Shamed by images of wealthy corporateers cavorting at the expense of ordinary people, US companies canceled an estimated US$1 billion worth of conferences in the first two months of this year and trimmed back on others.
Hoteliers are calling it “the AIG effect,” after the insurance company that took a public drubbing for spending freely on corporate perks despite its financial turmoil.
“Corporations don’t want to have to report lavish spending to the board of directors, even if it wasn’t really all that lavish,” said Donald Wise, an investment banker who specializes in hotels.
It all started with a kind of Marie Antoinette moment in September, when executives of AIG spent US$443,000 at the St. Regis Resort in Dana Point, just days after accepting an US$85 billion federal bailout.
Reports of the junket quickly dominated the news and became emblematic of the excesses that many believed had brought down the economy. Outrage grew, as people who might or might not understand credit default swaps easily envisioned fat cats eating fancy food, playing golf, and getting massages on their dime.
Hotels saw the effect right away. At the Mandalay Bay Resort & Casino in the business meeting mecca of Las Vegas, almost US$131 million worth of business events have been canceled so far this year, said Chuck Bowling, executive vice president. The Four Seasons hotel in Los Angeles has taken a 15 percent hit in its meeting business.
With bookings dropping and self-denial replacing conspicuous consumption, the AIG effect is battering a hospitality business that already was suffering from a slowdown related to the recession.

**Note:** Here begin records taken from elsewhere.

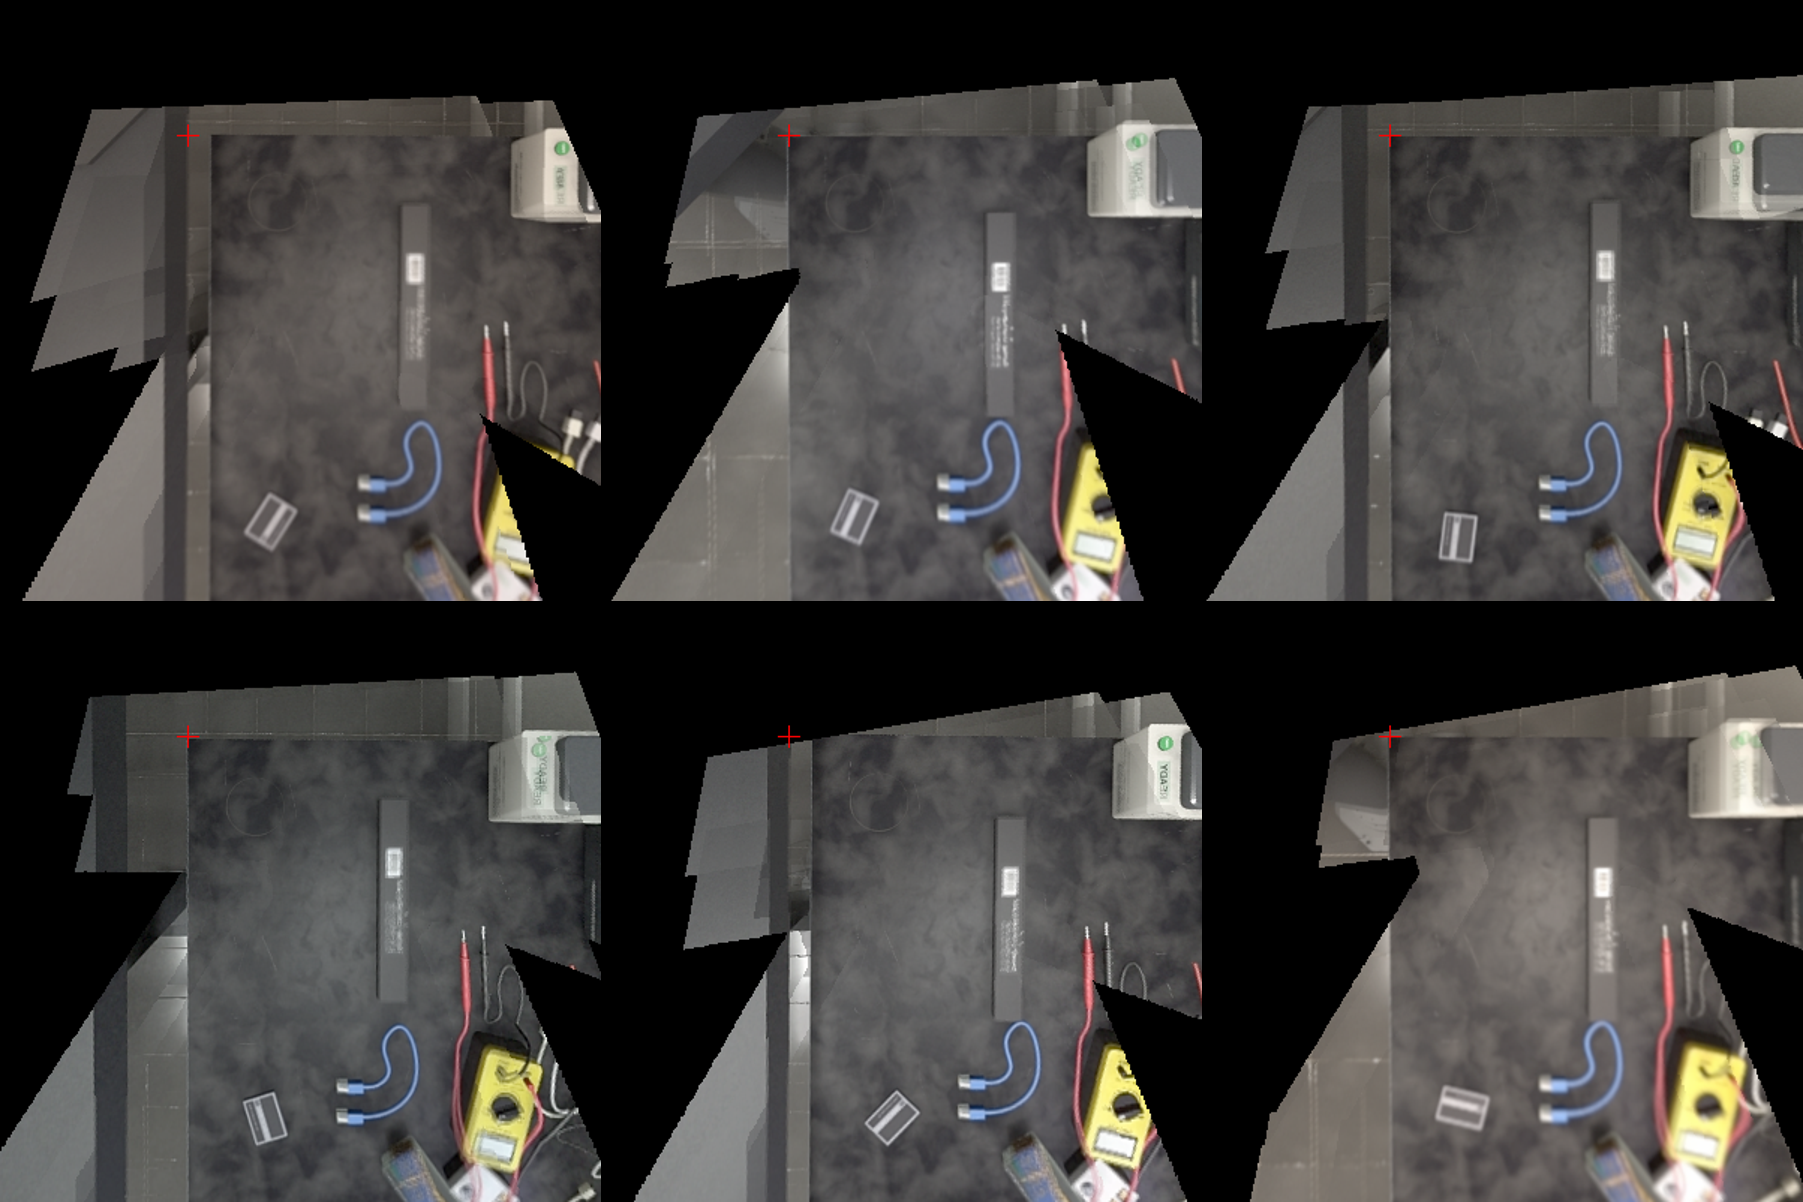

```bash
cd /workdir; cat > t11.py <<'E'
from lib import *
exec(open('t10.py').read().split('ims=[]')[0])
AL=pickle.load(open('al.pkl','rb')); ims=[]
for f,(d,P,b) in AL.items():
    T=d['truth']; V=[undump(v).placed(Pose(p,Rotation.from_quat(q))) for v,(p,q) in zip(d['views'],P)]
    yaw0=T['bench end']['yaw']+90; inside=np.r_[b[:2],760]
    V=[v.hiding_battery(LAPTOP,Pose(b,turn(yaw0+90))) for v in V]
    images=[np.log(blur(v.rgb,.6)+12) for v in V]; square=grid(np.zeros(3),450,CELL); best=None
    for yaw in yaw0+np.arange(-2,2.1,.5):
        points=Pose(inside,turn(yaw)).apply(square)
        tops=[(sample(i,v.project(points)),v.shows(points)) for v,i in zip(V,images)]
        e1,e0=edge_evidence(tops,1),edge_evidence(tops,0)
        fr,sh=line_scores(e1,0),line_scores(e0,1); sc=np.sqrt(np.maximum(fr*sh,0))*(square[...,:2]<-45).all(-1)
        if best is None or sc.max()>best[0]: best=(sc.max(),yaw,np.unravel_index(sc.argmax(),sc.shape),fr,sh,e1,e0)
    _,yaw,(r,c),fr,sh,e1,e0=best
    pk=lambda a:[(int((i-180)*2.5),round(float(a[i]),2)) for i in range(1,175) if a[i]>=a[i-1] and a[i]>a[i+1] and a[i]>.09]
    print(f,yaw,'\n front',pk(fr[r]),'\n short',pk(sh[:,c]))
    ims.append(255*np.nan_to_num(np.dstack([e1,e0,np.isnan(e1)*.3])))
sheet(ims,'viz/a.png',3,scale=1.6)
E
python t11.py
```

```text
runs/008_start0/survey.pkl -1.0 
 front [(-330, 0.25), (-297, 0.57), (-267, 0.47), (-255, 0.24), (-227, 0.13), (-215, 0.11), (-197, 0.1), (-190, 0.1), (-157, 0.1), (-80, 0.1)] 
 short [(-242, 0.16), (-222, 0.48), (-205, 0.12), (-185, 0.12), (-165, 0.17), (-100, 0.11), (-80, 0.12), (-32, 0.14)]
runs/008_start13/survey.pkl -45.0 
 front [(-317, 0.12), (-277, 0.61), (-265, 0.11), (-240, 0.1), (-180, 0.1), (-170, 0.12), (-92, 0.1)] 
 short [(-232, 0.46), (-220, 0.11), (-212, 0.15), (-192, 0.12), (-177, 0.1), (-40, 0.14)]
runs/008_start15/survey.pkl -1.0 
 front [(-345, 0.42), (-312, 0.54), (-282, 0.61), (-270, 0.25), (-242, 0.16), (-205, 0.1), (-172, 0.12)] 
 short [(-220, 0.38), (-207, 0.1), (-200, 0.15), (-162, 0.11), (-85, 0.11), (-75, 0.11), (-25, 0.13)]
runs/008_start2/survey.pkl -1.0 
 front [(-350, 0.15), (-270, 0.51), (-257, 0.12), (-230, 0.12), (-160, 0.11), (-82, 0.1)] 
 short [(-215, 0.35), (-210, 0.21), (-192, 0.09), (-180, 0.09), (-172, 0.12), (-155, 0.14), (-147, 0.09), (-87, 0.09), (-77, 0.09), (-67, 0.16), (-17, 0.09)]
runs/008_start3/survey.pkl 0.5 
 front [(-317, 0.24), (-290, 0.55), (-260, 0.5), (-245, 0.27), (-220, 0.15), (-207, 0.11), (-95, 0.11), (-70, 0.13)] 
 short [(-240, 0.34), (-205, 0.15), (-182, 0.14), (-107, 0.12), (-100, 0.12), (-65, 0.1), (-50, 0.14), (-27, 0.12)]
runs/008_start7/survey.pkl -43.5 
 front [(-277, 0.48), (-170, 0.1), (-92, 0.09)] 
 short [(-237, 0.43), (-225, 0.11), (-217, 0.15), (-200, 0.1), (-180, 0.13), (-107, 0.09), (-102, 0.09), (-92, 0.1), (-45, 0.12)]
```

Nearly 200,000 travel-related jobs were lost in 2008, and an additional 247,000 will be cut this year, according to the Department of Labor. More than 20 percent of companies have canceled events because of recent media and political attention, according to the US Travel Association.
To win back business, Ritz-Carlton Hotel is offering to donate 10 percent of the cost of a conference held on its premises to charity. The hope is that the meetings will seem less self-indulgent to corporate watchdogs and boards of directors.
Laurence Geller, president of the company that owns the Ritz-Carlton Laguna Niguel in Orange County, and the Hotel Del Coronado in San Diego County, among others, described a mood of “fear and paranoia” among his customers.
Bookings at the 19 hotels owned by Strategic Hotels & Resorts are down about 20 percent, Geller said, and those customers who are still coming are worried about being perceived as spendthrifts. Some have even asked to have their company names removed from lobby signs directing people to events.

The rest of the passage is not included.